FIG. 1 is a block diagram illustrating a configuration of a face image processing apparatus according to a first embodiment of the present invention.

FIG. 2 is a flowchart illustrating an operation procedure of a control unit.

FIG. 3 is a flowchart illustrating an operation procedure of a control unit.

FIG. 4 is a block diagram illustrating a configuration of a face image processing device according to a second embodiment of the present invention.

FIG. 5 is a flowchart illustrating an operation procedure of a control unit.

FIG. 6 is a block diagram showing a configuration of a face image processing device according to a third embodiment of the present invention.

FIG. 7 is a flowchart illustrating an operation procedure of a control unit.

FIG. 8 is a block diagram showing a configuration of a face image processing device according to a fourth embodiment of the present invention.

FIG. 9 is a flowchart illustrating an operation procedure of a control unit.

FIG. 10 is a block diagram showing another configuration of the face image processing apparatus according to the fourth embodiment of the present invention.
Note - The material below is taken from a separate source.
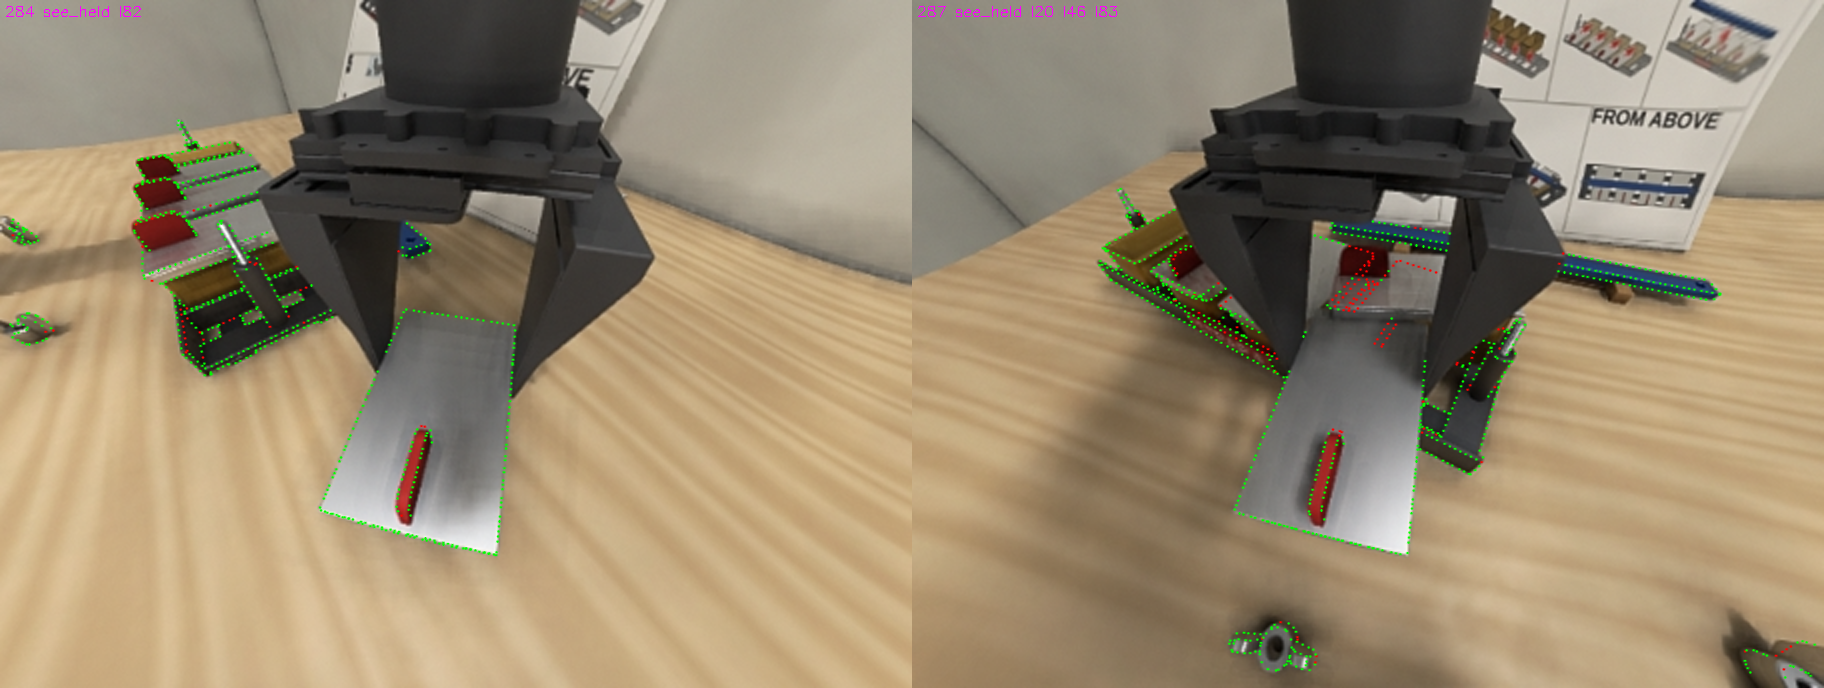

FIG. 11 is a flowchart illustrating an operation procedure of a control unit.

[Explanation of symbols]

 DESCRIPTION OF SYMBOLS 12 CCD image sensor 21 Inter-vehicle distance sensor 22 Steering angle sensor 23 Wheel speed sensor 24 Acceleration depression amount measurement unit 25 Brake depression amount measurement unit 40 Face part position memory 50 Control unit

 ──────────────────────────────────────────────────続 き Continuing on the front page (72) Inventor Shinichi Kojima 41-Cho, Yokomichi, Nagakute-cho, Aichi-gun, Aichi Prefecture Inside Toyota Central Research Institute Co., Ltd. (72) Inventor Yuji Uchiyama Oji-cho, Nagakute-cho, Aichi County, Aichi Prefecture No. 41, Yokomichi, Toyota Central Research Laboratory Co., Ltd. (72) Inventor Nobuyuki Shiraki, No. 41, Chuchu, Yoji, Nagakute-cho, Aichi-gun, Aichi Prefecture F-term in Toyota Central Research Laboratory Co., Ltd. 3D037 FA05 FA24 FA25 FA26 5H180 AA01 CC04 LL20 5L096 BA02 BA04 CA02 FA06 FA69 JA11

Claims (3)

[Claims] 1. An image pickup means for picking up a driver's face to generate a face image, and a face part detection for performing image processing based on the face image generated by the image pickup means to detect a driver's face part Means, a vehicle state quantity detecting means for detecting a vehicle state quantity, and a state estimating means for estimating whether or not the driver is facing forward based on the vehicle state quantity detected by the vehicle state quantity detecting means, A storage unit for storing a position of the face part detected by the face part detection unit when the state estimation unit estimates that the driver is facing forward; 2. The vehicle state quantity detecting means detects at least an inter-vehicle distance to a vehicle ahead and a steering angle, and the state estimating means detects a distance between the vehicle and the preceding vehicle detected by the vehicle state quantity detecting means. 2. The face according to claim 1, wherein when the inter-vehicle distance is equal to or less than a predetermined value and the steering angle detected by the vehicle state quantity detecting means is equal to or less than a predetermined value, it is estimated that the driver is facing forward. Image processing device. 3. The vehicle state amount detecting means detects an accelerator or brake depression amount and a steering angle, and the state estimating means detects an accelerator or brake depression detected by the vehicle state amount detecting means. Quantity is almost zero,
3. The face image processing apparatus according to claim 1, wherein when the steering angle detected by the vehicle state quantity detection means is equal to or smaller than a predetermined value, the driver is estimated to be facing forward.